Soudain, elle est là ; elle m’arrive en plein dans les regards. Mon cœur s’arrête, puis m’étreint, et me tire vers elle.

Elle est demi-nue : une chemise mauve, courte et légère, tendue et bombée par ses seins, s’applique doucement, au mouvement de sa marche, sur le galbe de son ventre.

Elle revient du cabinet de toilette, un peu traînante et lasse des mille riens qu’elle a entrepris déjà, une brosse à dents à la main, la bouche toute mouillée et vermeille, les cheveux épars. La jambe est mince et jolie, le petit pied très cambré sur le haut talon pointu du soulier.
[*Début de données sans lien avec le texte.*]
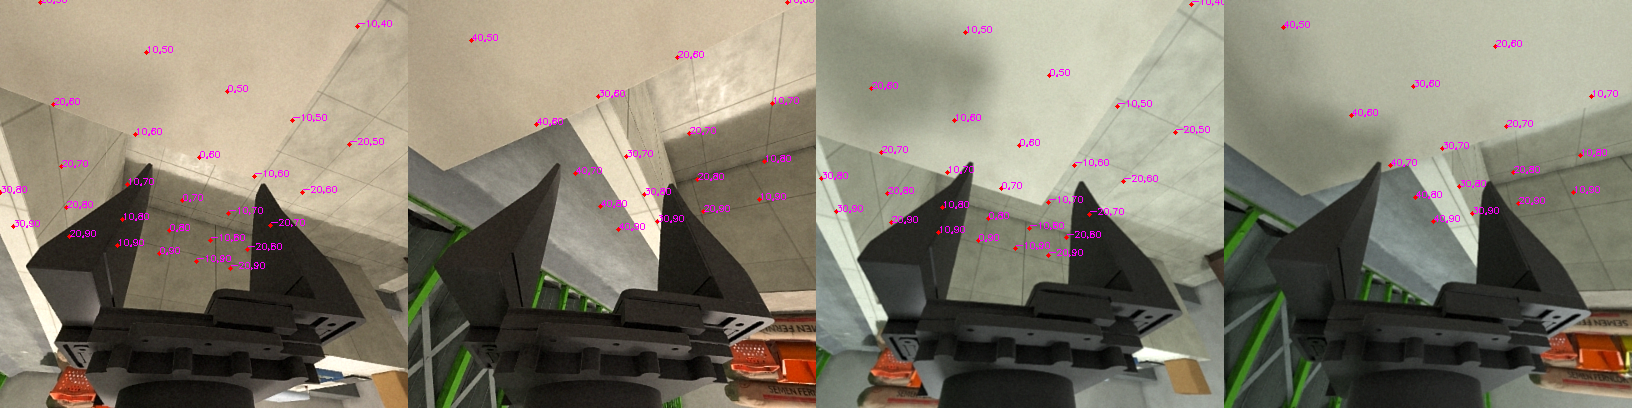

La chambre, tout en chaos, est pleine d’un mélange d’odeurs : savon, poudre de riz, senteur aiguë de l’eau de Cologne, dans la lourdeur du matin enfermé.

Elle s’est éclipsée ; elle est revenue, tiède et savonneuse ; puis, toute fraîche, la figure rosissante, essuyant des gouttelettes d’eau.

Lui, discourt, explique une affaire. Il a allongé à demi les jambes. Tantôt il la regarde et tantôt il ne la regarde pas.

— Tu sais, les Bernard n’ont pas accepté, pour l’affaire de la gare…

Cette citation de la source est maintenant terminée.